Every spring wildflowers
cover the grey rocks.
Every year the sea breeze
ruffles the cold and lovely pearls
hidden in the center of the flowers
as if remembering them
by touch alone.
A calm and lonely, trembling beauty
that frightened me in youth.
Now their loneliness
feels familiar, one small thing
I’ve learned these years,
how to be alone,
and at the edge of aloneness
how to be found by the world.
Innocence is what we allow
to be gifted back to us
once we’ve given ourselves away.
There is one world only,
the one to which we gave ourselves
utterly, and to which one day
we are blessed to return.
Outside
We have just heard Matthew’s telling of the story of Jesus Christ’s Baptism.
The way Matthew tells it, Baptism feels like a momentous event that occurred at a distinct moment in time, at a distinct place, and in the company of specific people.
It has all the qualities of something that might happen to you or me.
But then things get a little, shall we say, out of the ordinary.
…just as he came up from the water, suddenly the heavens were opened to him and he saw the Spirit of God descending like a dove and alighting on him.
Until this moment, the story was concerned with normal things.
Jesus and John had a conversation.
Even if their conversation involved unusually weighty matters, it is normal enough to have a conversation.
And then John baptized Jesus.
To be sure, the ritual of baptism is not something that happens every day – but still, it is something that we humans are at least reasonably familiar with – the idea of being involved in a religious exercise that marks a rite of passage.
We do this kind of thing.
Baptisms, Christenings, marriages, Bar mitzvahs, funerals.
We don’t do them often, but we certainly do have a cultural context for understanding them when they happen.

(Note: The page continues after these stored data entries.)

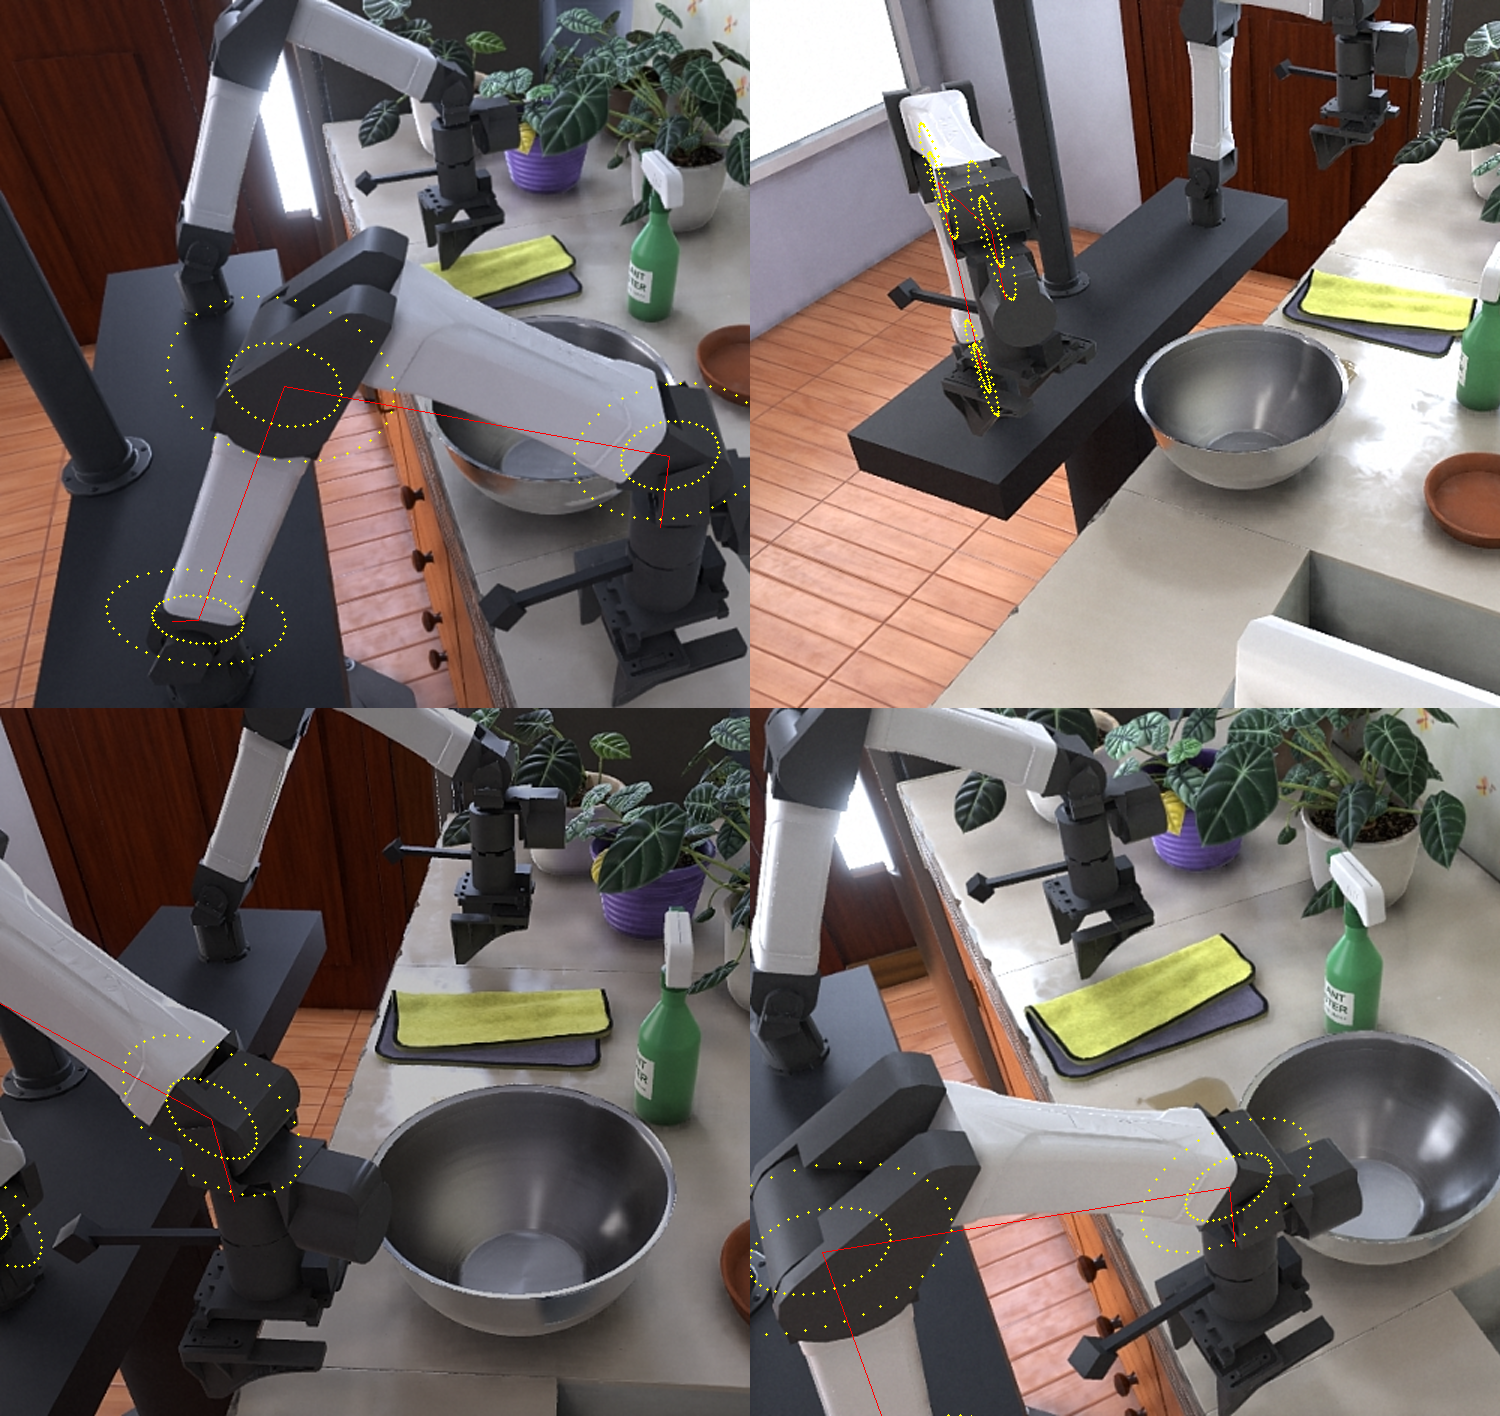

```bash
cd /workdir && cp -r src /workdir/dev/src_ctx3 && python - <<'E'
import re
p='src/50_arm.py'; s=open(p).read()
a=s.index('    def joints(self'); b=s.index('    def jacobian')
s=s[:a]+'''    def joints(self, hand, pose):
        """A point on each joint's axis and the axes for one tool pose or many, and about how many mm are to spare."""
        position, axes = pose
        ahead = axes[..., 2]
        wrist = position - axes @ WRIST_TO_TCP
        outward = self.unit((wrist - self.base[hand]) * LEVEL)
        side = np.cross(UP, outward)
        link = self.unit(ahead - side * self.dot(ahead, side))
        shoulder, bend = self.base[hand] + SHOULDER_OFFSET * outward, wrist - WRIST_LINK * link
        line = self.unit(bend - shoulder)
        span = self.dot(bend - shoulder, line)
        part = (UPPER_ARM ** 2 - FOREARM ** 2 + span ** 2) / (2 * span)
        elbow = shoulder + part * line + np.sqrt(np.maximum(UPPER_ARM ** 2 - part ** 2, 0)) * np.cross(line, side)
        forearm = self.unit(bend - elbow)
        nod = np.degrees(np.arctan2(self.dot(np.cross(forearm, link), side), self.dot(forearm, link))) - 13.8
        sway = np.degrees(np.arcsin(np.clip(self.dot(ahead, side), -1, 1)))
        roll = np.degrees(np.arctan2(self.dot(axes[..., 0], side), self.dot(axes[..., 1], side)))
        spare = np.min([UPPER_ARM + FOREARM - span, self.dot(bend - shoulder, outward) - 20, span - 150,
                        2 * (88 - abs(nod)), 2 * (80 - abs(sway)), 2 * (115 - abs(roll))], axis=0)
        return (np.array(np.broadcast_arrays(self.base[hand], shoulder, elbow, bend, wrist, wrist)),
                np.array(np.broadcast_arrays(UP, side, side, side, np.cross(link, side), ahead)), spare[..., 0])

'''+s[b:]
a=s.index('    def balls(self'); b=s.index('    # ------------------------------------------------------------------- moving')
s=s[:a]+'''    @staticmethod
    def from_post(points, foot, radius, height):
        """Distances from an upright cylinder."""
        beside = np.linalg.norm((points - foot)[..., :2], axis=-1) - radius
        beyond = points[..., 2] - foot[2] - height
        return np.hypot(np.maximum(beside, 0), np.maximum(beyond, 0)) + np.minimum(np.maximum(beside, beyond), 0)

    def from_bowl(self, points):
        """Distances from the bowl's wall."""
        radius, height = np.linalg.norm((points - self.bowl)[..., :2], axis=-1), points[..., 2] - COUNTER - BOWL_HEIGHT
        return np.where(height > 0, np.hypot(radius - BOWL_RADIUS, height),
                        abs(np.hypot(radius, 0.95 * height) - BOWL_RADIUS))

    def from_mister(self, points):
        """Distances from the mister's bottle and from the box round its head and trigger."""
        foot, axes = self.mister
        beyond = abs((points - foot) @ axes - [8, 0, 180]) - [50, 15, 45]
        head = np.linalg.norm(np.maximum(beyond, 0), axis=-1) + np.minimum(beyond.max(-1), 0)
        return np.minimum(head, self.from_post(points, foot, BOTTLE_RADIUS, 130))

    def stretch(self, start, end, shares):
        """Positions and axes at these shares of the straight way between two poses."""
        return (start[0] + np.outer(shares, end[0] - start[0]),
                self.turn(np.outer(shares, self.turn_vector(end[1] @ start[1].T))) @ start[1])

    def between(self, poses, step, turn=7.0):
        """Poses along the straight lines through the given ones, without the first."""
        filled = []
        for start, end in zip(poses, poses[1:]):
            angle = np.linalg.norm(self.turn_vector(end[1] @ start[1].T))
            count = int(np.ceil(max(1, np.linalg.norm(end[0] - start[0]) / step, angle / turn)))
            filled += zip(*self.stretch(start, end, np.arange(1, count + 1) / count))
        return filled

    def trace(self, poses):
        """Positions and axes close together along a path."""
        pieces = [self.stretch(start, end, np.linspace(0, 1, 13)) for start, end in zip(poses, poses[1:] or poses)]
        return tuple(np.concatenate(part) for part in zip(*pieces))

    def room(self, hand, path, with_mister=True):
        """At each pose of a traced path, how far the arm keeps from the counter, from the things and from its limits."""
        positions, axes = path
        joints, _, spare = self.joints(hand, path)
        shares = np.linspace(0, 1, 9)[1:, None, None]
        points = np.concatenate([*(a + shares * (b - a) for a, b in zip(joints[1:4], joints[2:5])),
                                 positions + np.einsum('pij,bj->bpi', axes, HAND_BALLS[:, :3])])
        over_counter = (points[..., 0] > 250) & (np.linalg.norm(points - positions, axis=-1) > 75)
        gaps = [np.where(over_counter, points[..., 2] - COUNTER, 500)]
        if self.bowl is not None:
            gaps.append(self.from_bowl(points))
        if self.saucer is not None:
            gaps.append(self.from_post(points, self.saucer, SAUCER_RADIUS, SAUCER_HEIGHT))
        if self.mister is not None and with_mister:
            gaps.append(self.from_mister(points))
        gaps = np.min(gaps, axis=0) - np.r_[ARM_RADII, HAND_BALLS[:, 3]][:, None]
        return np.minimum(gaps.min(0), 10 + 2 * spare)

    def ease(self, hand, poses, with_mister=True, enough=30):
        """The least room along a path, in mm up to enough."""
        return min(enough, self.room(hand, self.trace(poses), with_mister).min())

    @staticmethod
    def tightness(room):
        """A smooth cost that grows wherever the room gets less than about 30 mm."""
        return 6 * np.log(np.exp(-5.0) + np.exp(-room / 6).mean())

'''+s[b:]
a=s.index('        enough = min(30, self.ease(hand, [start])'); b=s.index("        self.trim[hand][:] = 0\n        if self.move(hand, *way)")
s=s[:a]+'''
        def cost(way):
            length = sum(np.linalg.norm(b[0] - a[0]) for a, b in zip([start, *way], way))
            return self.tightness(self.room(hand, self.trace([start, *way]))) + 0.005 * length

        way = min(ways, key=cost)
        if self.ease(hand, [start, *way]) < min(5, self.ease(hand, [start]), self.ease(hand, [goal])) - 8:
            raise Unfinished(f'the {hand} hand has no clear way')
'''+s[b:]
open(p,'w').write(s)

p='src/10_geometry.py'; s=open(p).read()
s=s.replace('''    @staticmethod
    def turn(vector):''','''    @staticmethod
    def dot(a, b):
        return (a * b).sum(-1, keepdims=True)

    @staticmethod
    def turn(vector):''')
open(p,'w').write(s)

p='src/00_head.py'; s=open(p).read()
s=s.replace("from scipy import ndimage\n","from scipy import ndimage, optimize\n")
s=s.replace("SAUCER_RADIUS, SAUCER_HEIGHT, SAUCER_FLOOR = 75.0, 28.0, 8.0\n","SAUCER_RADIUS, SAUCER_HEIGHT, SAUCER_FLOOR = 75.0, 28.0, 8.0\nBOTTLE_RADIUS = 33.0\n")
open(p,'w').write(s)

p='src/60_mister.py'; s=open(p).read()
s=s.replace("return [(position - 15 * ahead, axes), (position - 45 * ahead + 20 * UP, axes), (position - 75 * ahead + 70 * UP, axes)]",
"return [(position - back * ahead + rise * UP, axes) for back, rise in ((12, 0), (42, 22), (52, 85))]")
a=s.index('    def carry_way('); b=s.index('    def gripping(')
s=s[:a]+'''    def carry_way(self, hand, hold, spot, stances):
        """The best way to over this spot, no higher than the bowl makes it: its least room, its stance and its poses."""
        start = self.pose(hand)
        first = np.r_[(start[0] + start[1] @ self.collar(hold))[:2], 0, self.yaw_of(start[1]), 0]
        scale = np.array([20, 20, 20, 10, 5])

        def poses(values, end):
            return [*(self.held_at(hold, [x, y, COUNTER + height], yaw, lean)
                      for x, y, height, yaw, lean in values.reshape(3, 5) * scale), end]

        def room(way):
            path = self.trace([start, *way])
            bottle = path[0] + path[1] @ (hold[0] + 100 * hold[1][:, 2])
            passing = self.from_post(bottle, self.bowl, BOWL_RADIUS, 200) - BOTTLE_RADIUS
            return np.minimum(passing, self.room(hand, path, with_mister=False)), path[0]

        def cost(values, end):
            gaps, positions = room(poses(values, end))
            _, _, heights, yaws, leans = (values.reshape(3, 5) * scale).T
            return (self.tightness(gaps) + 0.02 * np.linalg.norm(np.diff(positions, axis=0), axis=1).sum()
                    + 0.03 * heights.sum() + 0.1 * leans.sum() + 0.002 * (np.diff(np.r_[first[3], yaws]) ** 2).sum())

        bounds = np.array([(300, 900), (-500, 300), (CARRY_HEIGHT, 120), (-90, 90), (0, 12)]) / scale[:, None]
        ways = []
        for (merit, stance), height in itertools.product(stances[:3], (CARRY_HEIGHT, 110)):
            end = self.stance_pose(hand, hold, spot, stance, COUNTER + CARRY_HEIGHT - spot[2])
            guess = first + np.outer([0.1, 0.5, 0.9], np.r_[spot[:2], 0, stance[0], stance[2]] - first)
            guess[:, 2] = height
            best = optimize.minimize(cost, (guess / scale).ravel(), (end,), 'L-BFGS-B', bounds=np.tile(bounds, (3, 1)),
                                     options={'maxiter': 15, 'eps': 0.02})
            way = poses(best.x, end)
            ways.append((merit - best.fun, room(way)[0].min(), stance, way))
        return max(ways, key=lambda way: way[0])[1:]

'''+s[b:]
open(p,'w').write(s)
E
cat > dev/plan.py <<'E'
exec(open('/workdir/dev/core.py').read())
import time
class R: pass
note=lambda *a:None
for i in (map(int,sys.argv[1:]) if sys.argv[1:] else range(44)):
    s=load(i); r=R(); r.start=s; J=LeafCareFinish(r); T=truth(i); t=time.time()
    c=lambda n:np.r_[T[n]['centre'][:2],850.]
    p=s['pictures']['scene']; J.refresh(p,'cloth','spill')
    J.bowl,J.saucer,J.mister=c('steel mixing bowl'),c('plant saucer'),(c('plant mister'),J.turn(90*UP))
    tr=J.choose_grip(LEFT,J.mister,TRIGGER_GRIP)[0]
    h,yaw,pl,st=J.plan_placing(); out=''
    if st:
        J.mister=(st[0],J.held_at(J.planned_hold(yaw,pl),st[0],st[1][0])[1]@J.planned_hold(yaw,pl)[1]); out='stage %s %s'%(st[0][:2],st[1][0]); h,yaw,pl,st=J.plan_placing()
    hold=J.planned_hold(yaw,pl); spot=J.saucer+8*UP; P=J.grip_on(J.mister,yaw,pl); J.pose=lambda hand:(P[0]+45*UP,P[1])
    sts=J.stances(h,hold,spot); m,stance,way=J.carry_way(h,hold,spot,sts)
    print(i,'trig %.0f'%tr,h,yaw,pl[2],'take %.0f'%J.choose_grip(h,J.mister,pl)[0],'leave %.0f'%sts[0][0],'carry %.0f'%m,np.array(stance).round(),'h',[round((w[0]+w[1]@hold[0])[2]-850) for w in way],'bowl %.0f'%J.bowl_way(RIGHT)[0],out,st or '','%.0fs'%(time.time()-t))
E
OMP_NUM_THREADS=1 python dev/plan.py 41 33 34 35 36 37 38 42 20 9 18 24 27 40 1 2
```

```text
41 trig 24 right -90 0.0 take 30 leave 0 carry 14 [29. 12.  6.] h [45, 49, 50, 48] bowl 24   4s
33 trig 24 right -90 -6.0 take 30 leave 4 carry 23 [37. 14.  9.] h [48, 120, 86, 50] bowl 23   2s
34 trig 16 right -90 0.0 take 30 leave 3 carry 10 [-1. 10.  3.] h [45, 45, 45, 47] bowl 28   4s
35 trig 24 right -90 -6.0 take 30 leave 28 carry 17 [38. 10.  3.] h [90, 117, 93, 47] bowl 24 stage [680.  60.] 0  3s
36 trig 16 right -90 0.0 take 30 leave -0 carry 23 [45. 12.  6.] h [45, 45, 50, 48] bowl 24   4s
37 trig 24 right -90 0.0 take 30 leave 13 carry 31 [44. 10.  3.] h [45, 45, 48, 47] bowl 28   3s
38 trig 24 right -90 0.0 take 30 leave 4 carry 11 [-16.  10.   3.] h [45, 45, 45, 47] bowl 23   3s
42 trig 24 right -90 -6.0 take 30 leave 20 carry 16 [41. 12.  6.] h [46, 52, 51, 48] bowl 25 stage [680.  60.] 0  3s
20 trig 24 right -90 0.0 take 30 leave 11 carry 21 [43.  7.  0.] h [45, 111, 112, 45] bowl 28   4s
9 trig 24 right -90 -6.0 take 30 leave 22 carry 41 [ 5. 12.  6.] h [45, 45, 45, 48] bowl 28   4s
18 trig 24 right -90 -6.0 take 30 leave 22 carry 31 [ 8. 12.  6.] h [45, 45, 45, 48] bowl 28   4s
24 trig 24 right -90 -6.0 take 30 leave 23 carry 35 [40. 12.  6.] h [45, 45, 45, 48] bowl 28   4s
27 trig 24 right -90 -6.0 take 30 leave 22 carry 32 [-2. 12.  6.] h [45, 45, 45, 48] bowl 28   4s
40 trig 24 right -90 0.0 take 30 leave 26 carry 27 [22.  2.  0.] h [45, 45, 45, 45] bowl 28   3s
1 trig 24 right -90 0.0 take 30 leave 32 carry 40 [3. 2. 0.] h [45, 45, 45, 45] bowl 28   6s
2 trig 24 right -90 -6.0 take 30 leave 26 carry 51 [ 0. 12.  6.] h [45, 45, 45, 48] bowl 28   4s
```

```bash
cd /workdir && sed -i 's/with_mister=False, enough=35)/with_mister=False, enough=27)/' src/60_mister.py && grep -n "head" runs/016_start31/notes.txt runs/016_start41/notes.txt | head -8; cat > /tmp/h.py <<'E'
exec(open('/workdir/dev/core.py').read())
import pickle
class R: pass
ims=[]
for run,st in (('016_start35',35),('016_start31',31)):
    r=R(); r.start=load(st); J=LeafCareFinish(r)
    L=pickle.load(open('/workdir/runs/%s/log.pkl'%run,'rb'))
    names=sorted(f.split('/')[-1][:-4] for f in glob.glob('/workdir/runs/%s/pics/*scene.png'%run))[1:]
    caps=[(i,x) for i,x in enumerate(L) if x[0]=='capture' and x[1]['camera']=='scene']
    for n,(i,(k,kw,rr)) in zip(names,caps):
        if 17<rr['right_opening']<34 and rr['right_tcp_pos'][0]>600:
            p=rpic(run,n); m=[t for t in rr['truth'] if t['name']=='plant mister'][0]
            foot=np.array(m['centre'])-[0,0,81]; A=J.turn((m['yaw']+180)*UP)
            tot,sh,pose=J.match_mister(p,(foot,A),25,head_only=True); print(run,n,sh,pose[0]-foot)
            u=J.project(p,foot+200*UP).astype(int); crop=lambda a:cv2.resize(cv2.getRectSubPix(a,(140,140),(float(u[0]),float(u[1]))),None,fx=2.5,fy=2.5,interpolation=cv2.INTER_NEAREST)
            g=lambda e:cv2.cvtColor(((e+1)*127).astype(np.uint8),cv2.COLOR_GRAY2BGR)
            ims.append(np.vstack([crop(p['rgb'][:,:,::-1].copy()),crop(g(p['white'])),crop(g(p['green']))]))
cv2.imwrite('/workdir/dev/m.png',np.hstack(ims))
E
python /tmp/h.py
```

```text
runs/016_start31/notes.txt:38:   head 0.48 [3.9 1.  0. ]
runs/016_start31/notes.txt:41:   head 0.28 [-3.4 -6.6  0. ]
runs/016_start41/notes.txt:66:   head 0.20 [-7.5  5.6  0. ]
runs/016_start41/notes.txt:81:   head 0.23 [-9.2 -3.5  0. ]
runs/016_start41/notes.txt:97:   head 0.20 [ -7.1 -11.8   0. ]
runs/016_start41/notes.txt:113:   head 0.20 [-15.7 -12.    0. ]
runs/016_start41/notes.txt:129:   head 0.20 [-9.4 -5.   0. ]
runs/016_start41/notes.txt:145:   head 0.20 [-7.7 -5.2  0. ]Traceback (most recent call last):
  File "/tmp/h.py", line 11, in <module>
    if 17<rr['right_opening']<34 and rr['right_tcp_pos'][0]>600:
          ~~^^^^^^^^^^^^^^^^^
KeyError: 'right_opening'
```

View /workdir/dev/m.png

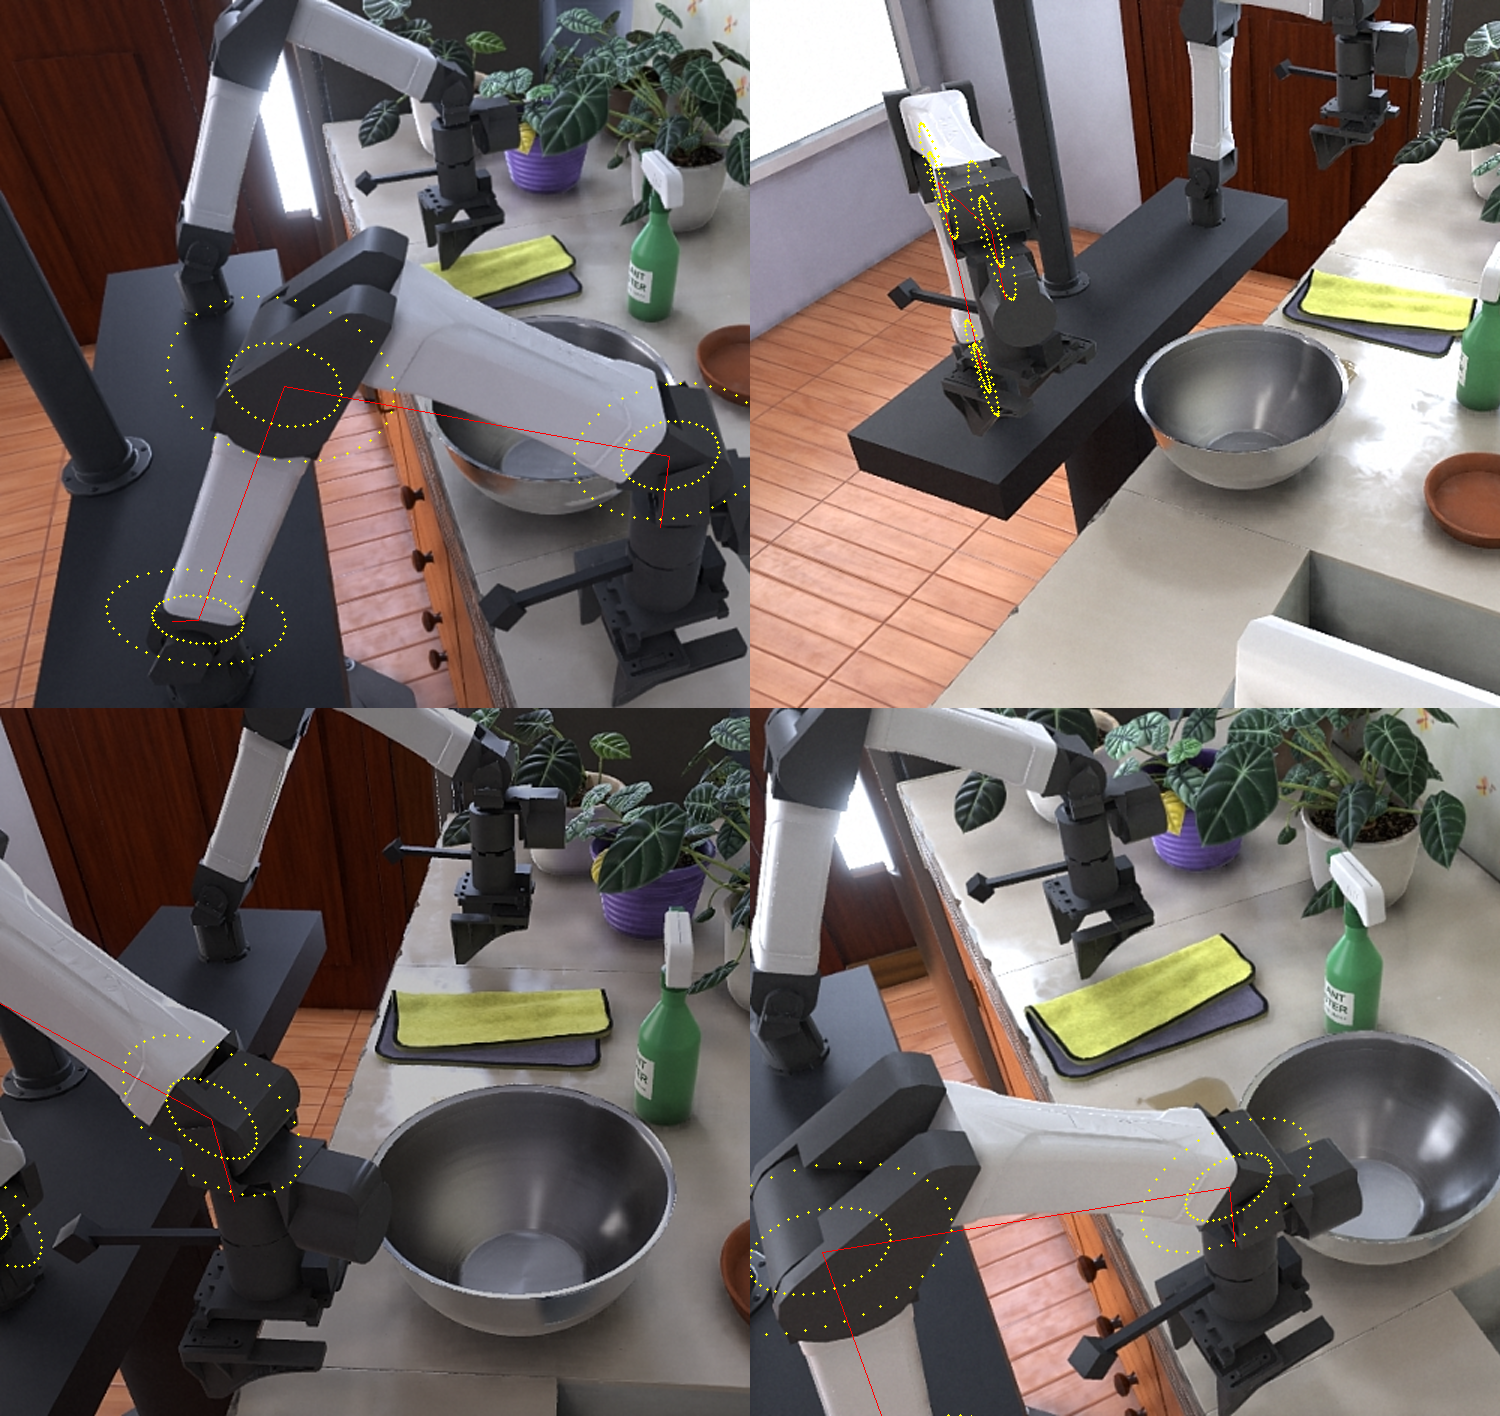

But this business of the sky opening up, and the Spirit of God descending like a dove and alighting on him…
That’s new…
We know what to do when we get up to the register down at the Hannaford’s and we know that after a touchdown, the kicker comes out to try for the extra point.
We know to say “hello” when we pick up the phone, and we know that there is a rule about traffic lights, that red means stop and green means go.
Since we encounter these conventions in our daily lives, we understand know what to do with them.
But this business of the sky opening up, and the Spirit of God descending like a dove and alighting on him… And a voice from heaven saying, “This is my Son, the Beloved, with whom I am well pleased…”
We don’t really have a cultural framework to comfortably explain this kind of phenomenon.
It is outside our frame of reference.
And this quality of being “outside” our regular understanding is, I would suggest, a religious quality.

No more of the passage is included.